In 1982 the USA and other major industrial states refused to sign the Convention on the Law of the Sea--the result of the Conference on the Law of the Sea--because of objections to its provisions on the seabed beyond state jurisdiction--the International Seabed Area. According to them the system set up by the Convention is favorable to the third world and inimical to the material and ideological interests of these industrial states. Concurrently, however, the US and its allies argue that the remaining provisions of the Convention are generally accepted and part of International Law. These provisions include, among other, transit passage through straits, the 12nm Territorial Sea, the 200nm Exclusive Economic Zone and the Continental Shelf. In opposition to the Convention's seabed system the US has promoted efforts at a Reciprocating States' Agreement which, thus far, has resulted in a Provisional Understanding among eight western states. In this work I argue that the limits of state jurisdiction are not conclusively set and that both the Exclusive Economic Zone and the Continental Shelf are subject to political and legal challenges.
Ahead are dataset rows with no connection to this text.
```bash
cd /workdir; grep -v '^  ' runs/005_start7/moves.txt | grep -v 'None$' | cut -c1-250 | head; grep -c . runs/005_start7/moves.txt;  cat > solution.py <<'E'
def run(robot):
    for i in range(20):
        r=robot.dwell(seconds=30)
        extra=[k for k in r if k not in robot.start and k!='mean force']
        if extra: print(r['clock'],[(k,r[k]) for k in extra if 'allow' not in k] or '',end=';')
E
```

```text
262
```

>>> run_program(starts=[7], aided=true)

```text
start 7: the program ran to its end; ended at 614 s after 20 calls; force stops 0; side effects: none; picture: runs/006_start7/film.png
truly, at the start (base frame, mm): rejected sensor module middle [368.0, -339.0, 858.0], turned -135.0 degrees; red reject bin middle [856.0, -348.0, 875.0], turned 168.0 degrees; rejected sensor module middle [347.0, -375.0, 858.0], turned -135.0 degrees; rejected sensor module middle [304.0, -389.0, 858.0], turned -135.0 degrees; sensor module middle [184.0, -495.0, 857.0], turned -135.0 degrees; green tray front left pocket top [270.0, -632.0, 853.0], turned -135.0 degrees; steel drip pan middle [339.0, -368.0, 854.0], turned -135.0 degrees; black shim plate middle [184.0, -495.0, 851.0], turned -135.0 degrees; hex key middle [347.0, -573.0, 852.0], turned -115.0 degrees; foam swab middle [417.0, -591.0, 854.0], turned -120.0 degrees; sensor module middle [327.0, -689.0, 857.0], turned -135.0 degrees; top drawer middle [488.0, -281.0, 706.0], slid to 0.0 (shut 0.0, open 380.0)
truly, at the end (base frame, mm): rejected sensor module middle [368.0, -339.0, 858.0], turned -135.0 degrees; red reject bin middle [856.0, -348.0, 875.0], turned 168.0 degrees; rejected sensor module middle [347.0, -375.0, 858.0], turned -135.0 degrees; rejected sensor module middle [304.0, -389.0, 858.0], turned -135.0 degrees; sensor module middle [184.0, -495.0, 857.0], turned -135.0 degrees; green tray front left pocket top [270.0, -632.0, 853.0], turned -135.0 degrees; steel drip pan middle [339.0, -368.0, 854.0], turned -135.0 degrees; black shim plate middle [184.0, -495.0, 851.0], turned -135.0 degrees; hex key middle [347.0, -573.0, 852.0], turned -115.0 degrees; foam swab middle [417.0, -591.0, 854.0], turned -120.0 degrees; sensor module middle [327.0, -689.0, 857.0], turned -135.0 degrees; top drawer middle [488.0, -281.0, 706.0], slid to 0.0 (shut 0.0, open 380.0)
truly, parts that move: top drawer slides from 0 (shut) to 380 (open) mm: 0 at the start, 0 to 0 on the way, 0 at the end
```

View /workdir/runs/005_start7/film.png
Moreover, these challenges will grow stronger because of competition, primarily among the major industrial states, over the resources and the military and waste disposal uses of the seabed and because of the inconsistencies of major maritime states in their defense of narrow zones of coastal jurisdiction. With respect to the argument of the US and some of its allies that the deep seabed provisions of the Convention are beneficial to the third world and inimical to the major industrial states I suggest that this is not the case. In fact, the major industrial states are the primary beneficiaries of the Convention's seabed resource system, as they are the beneficiaries of the systems regulating the military and waste disposal uses of the High Seas and the international seabed. The core characteristic of the resource system, however, is the protection it offers to the less endowed among these industrial states and to the major industrializing states. Inasmuch as the Provisional Understanding does not protect these states--most of which are in a position to challenge a variety of the Convention's remaining provisions--the Reciprocating States' Agreement strategy is conflictual and destabilizing.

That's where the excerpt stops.